Le président du Real Madrid, les prostituées et l'argent sale

Pour vendre le joueur français Kondogbia au Real Madrid, Doyen Sports a organisé une fête avec des prostituées pour le président du club, Florentino Perez – qui dit ne pas y être allé. Doyen versera une commission occulte de 785 000 euros lors du transfert du joueur à Monaco.

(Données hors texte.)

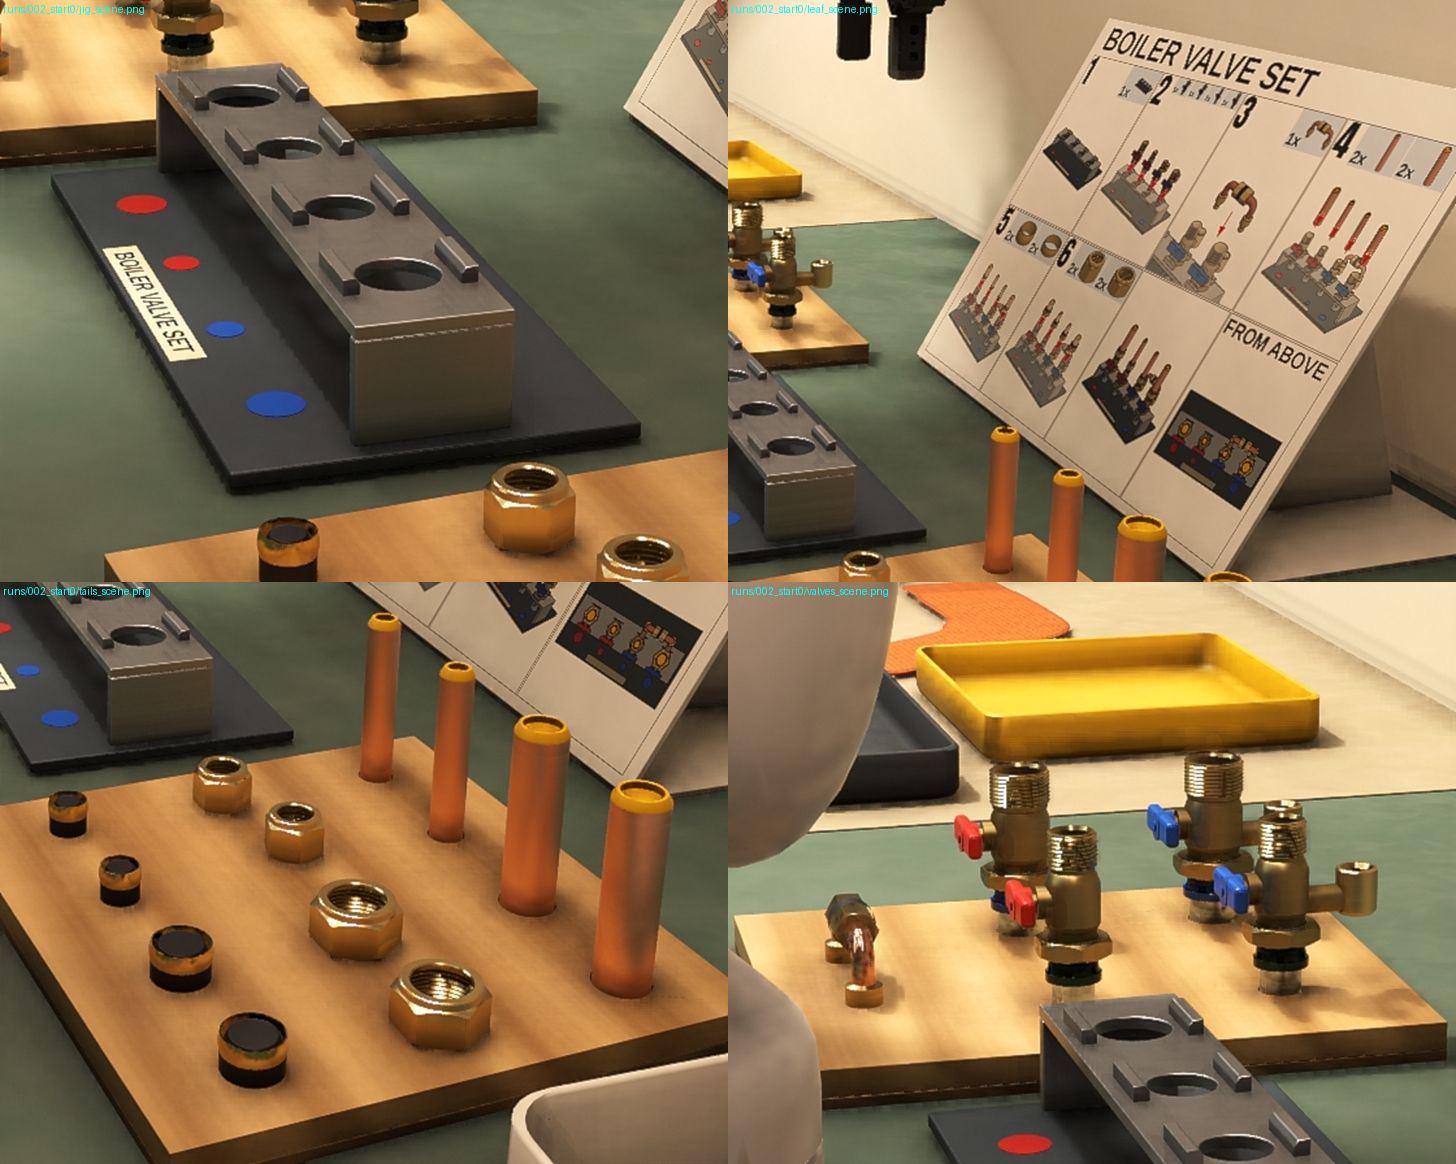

C’est une histoire digne d’un film de gangsters, sous les palmiers de Miami Beach. Sauf qu’il n’est pas question de trafic de drogue, mais du commerce de parts de footballeur. Interdit par la FIFA en mai 2015, ce business était la spécialité de Doyen Sports, l’un des plus gros fonds d’investissement du foot européen. Les documents Football Leaks, analysés par Mediapart et ses partenaires du consortium European Investigative Collaborations (EIC), offrent une plongée spectaculaire dans les coulisses de la vente de l’international français Geoffrey Kondogbia à Monaco. Partie fine organisée à l’attention du président du Real Madrid (qui dément y avoir participé), commissions occultes, mépris du joueur : ce transfert est un concentré des turpitudes de Doyen et d’un foot business gangréné par la fièvre de l’argent.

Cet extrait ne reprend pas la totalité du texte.